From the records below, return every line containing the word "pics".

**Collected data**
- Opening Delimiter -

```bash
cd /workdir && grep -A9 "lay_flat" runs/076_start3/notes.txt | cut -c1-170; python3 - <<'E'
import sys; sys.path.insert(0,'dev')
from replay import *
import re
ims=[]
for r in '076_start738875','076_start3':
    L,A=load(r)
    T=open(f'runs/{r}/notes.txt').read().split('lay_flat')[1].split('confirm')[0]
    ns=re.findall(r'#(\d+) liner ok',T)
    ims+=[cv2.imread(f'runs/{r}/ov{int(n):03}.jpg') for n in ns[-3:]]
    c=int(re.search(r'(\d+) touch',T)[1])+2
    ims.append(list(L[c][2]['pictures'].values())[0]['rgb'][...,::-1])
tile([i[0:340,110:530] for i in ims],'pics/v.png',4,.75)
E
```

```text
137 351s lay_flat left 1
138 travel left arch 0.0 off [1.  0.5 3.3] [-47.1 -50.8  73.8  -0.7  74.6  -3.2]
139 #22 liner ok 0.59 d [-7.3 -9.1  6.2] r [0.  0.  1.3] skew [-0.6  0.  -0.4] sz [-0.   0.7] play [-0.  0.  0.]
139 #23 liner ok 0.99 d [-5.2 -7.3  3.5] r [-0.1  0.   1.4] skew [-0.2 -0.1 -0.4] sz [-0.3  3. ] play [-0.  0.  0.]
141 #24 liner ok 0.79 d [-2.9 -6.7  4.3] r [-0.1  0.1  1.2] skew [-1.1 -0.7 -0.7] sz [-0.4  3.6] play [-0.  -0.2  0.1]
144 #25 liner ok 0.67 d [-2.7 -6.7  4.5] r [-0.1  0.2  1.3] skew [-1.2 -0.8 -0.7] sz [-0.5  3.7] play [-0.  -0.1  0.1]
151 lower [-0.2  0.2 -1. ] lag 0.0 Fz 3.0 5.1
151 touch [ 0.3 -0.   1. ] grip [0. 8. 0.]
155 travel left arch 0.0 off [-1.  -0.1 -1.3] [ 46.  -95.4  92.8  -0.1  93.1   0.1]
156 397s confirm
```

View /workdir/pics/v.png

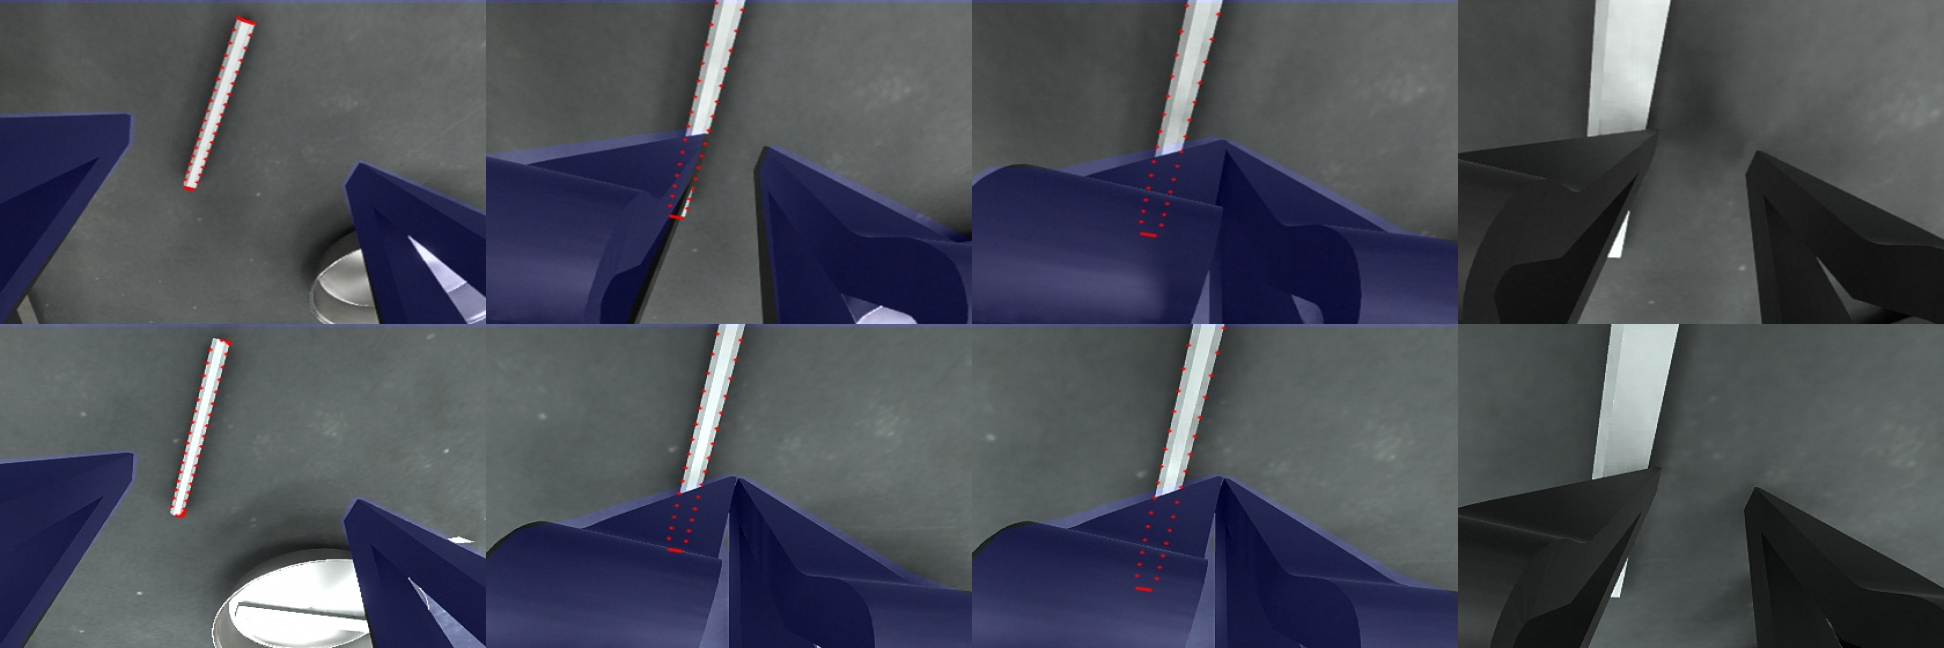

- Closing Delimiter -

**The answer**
tile([i[0:340,110:530] for i in ims],'pics/v.png',4,.75)
View /workdir/pics/v.png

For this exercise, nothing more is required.